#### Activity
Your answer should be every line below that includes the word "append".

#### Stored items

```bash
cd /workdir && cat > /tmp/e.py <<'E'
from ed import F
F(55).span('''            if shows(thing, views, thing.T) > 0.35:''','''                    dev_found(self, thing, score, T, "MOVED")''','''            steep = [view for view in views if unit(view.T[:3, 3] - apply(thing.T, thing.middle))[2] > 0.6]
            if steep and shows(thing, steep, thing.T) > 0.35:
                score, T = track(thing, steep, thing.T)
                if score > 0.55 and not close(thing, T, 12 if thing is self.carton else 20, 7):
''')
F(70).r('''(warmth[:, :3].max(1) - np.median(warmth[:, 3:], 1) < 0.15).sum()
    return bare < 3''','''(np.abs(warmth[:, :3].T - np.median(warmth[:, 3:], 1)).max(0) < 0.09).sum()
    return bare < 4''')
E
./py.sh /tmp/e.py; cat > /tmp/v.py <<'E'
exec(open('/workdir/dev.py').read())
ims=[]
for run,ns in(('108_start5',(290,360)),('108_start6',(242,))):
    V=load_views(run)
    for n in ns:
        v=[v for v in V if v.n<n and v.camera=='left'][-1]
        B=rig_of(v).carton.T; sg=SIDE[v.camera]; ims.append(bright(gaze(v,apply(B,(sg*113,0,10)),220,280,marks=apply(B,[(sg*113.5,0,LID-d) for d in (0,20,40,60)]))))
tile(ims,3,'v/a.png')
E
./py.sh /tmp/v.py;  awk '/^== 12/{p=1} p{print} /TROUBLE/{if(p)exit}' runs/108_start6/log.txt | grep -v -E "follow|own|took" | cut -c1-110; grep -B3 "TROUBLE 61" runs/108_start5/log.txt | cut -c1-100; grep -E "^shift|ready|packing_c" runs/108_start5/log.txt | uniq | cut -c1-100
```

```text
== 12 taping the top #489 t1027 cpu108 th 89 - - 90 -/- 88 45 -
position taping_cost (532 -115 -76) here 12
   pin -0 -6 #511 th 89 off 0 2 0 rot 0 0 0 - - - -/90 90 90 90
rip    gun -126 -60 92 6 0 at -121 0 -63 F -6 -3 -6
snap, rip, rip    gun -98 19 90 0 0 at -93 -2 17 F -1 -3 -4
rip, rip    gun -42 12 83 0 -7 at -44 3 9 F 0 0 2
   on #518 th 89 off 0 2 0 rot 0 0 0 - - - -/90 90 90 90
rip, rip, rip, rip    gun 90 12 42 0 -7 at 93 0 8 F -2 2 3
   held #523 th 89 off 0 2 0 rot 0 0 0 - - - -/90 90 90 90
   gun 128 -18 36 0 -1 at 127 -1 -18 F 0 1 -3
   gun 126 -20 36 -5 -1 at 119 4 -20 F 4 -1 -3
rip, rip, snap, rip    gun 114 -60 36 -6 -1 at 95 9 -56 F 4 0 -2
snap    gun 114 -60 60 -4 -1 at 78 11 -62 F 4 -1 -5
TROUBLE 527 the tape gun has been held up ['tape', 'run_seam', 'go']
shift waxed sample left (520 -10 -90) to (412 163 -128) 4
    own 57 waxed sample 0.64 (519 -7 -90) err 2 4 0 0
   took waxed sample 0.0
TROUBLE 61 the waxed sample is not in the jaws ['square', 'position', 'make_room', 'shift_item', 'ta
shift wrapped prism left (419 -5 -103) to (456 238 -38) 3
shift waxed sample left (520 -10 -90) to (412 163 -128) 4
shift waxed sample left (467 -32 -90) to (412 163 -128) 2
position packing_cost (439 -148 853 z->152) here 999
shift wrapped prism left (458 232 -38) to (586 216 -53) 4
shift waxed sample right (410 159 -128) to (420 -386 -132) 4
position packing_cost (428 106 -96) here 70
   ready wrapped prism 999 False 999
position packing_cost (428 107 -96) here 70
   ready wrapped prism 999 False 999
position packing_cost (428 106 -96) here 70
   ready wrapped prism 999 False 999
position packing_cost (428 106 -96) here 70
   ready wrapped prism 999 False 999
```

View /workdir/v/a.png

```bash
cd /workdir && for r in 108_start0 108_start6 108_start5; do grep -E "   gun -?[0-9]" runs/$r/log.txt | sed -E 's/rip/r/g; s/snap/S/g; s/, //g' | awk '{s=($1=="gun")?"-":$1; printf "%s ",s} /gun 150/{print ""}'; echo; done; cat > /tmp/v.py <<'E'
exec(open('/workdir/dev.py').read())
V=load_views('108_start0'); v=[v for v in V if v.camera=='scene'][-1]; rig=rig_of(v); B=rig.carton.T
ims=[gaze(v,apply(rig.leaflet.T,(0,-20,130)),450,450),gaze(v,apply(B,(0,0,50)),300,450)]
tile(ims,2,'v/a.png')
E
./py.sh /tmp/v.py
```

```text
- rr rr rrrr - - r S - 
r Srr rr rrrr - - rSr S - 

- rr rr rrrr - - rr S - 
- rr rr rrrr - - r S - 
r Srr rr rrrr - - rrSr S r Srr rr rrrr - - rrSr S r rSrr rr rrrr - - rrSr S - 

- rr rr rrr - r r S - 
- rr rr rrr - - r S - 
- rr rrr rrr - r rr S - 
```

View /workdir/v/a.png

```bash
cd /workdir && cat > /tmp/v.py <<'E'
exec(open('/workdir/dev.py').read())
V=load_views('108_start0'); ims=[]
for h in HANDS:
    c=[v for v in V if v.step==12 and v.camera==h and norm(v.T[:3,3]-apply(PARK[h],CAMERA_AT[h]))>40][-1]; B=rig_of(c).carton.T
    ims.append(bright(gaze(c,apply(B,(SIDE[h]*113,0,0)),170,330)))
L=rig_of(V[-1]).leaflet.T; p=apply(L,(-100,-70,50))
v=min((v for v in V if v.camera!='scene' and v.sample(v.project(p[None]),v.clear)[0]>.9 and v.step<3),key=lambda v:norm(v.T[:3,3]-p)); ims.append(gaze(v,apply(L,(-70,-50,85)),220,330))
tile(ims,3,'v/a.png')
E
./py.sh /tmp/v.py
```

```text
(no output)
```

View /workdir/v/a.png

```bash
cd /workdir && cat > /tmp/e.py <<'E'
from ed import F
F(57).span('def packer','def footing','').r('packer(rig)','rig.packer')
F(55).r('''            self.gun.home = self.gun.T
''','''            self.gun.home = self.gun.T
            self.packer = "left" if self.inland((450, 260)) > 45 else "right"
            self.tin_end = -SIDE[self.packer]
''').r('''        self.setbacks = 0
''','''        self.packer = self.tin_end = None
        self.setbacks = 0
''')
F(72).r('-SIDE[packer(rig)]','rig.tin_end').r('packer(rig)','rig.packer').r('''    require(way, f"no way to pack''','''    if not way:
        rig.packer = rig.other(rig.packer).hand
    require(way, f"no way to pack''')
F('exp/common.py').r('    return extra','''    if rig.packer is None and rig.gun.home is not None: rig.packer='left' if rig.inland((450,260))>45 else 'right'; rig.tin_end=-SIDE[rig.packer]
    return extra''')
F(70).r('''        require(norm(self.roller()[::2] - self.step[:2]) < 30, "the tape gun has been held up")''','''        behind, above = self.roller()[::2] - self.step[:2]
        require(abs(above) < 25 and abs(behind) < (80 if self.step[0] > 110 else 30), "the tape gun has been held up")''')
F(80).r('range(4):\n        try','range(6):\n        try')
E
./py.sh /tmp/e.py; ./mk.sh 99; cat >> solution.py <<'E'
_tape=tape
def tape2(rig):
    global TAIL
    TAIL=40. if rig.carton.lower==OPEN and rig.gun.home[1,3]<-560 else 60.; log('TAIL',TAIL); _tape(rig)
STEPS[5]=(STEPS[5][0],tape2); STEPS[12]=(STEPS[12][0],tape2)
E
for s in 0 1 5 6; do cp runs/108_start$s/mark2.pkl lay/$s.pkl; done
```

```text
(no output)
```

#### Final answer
        B=rig_of(v).carton.T; sg=SIDE[v.camera]; ims.append(bright(gaze(v,apply(B,(sg*113,0,10)),220,280,marks=apply(B,[(sg*113.5,0,LID-d) for d in (0,20,40,60)]))))
    ims.append(bright(gaze(c,apply(B,(SIDE[h]*113,0,0)),170,330)))
v=min((v for v in V if v.camera!='scene' and v.sample(v.project(p[None]),v.clear)[0]>.9 and v.step<3),key=lambda v:norm(v.T[:3,3]-p)); ims.append(gaze(v,apply(L,(-70,-50,85)),220,330))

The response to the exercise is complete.